Is There a Democracy Threshold to Cheat Less on Taxes?


Konukcu Önal D., Çavuşoğlu A. T.

35th International Public Finance Conference, Antalya, Türkiye, 14 Ekim - 17 Kasım 2021, ss.360-365

  • Yayın Türü: Bildiri / Tam Metin Bildiri
  • Basıldığı Şehir: Antalya
  • Basıldığı Ülke: Türkiye
  • Sayfa Sayıları: ss.360-365
  • Hacettepe Üniversitesi Adresli: Evet

Özet

The influence of social norms on tax compliance has been the integral part of the taxation literature for years. In this context, this study revisits the nexus between democracy and tax compliance for a sample of 58 countries. The study substantially differs from others with respect to the democracy indicators and the methodology employed in its empirical analyses. That is, while investigating the role of democracy on cross-country differences in tax morality four different quantitative measures of democracy are appropriated to justify the robustness of findings.
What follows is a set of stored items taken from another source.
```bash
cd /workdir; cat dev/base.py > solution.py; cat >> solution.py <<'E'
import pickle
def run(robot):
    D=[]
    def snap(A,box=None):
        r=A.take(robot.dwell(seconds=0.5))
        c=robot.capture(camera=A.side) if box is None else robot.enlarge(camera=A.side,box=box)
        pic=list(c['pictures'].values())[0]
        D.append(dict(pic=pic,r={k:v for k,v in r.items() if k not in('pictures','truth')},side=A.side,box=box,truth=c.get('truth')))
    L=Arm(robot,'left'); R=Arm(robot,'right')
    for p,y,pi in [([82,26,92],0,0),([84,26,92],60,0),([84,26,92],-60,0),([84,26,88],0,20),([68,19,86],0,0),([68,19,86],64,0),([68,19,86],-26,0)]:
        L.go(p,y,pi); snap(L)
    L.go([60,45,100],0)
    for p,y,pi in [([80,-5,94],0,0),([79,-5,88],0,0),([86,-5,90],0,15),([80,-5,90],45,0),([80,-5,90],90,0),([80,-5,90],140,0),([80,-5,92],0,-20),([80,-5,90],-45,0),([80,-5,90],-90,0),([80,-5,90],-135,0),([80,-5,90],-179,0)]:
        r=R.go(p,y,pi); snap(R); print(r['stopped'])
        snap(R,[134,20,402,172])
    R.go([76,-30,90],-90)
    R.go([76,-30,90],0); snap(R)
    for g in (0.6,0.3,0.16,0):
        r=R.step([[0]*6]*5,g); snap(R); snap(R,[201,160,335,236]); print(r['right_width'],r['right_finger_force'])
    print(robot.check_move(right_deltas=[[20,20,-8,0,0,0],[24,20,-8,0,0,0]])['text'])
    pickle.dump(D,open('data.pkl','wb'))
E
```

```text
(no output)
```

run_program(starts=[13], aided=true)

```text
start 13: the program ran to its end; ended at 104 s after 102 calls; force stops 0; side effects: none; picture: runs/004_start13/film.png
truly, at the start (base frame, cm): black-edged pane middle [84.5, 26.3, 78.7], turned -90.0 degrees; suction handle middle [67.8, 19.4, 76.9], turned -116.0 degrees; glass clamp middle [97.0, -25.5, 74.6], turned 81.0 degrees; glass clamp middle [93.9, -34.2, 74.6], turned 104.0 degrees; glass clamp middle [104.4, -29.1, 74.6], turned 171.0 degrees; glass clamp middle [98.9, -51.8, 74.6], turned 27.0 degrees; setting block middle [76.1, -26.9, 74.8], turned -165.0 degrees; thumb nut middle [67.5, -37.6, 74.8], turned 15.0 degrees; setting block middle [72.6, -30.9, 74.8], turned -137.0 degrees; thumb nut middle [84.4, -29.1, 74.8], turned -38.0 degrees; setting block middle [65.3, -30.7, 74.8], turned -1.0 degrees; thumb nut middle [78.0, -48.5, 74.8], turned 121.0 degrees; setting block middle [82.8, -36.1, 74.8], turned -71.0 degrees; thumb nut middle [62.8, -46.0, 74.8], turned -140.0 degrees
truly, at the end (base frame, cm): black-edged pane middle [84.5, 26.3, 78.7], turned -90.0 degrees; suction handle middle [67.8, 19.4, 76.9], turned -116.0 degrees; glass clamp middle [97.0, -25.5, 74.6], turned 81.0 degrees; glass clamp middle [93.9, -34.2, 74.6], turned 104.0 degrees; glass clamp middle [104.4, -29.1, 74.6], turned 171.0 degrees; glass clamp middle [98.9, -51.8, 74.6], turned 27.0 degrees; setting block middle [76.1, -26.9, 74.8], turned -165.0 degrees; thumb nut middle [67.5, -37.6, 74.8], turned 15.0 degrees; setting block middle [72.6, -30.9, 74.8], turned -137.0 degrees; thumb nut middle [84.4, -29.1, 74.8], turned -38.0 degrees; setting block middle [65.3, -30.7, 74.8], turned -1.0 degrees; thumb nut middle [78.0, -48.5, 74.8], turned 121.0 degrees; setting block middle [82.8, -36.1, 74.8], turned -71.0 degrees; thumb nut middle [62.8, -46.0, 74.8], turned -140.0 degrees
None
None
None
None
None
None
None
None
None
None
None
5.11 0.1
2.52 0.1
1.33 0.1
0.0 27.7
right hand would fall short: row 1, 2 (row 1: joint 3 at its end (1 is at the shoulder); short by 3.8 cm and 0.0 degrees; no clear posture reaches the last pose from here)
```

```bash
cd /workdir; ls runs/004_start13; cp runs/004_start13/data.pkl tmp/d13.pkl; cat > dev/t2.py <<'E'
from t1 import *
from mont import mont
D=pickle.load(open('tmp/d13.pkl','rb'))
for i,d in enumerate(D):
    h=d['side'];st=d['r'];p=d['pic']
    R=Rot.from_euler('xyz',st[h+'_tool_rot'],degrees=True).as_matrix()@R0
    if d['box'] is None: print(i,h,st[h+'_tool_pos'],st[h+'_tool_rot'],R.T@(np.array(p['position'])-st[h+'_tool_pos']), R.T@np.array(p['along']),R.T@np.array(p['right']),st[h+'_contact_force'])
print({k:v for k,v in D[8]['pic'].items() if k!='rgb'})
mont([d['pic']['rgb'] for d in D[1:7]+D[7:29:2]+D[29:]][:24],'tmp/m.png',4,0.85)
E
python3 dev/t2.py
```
Moreover, the analysis is based on the detection of a threshold that differentiates the asymmetric effects of weak and strong democratic norms in explaining the country-specific tax moralities, rather than searching solely for the presence of a relationship between democracy and tax morality. The threshold analysis in this study is carried out by Hansen’s threshold regression approach. Tax morality is proxied by country scores calculated by the individual responses given in the sixth wave of the World Values Survey. Implications of our findings on democracy-led tax morality are two-fold. One, tax morality is significantly lower in countries with below-threshold democracy than those with above-threshold democracy. Two, the contribution of democracy to tax morality is more in below-threshold democracies than in above-threshold democracies. Altogether, these two implications point out the fact that democratization improves morality of the taxpayers especially in countries which have plenty of scope for improving democracy.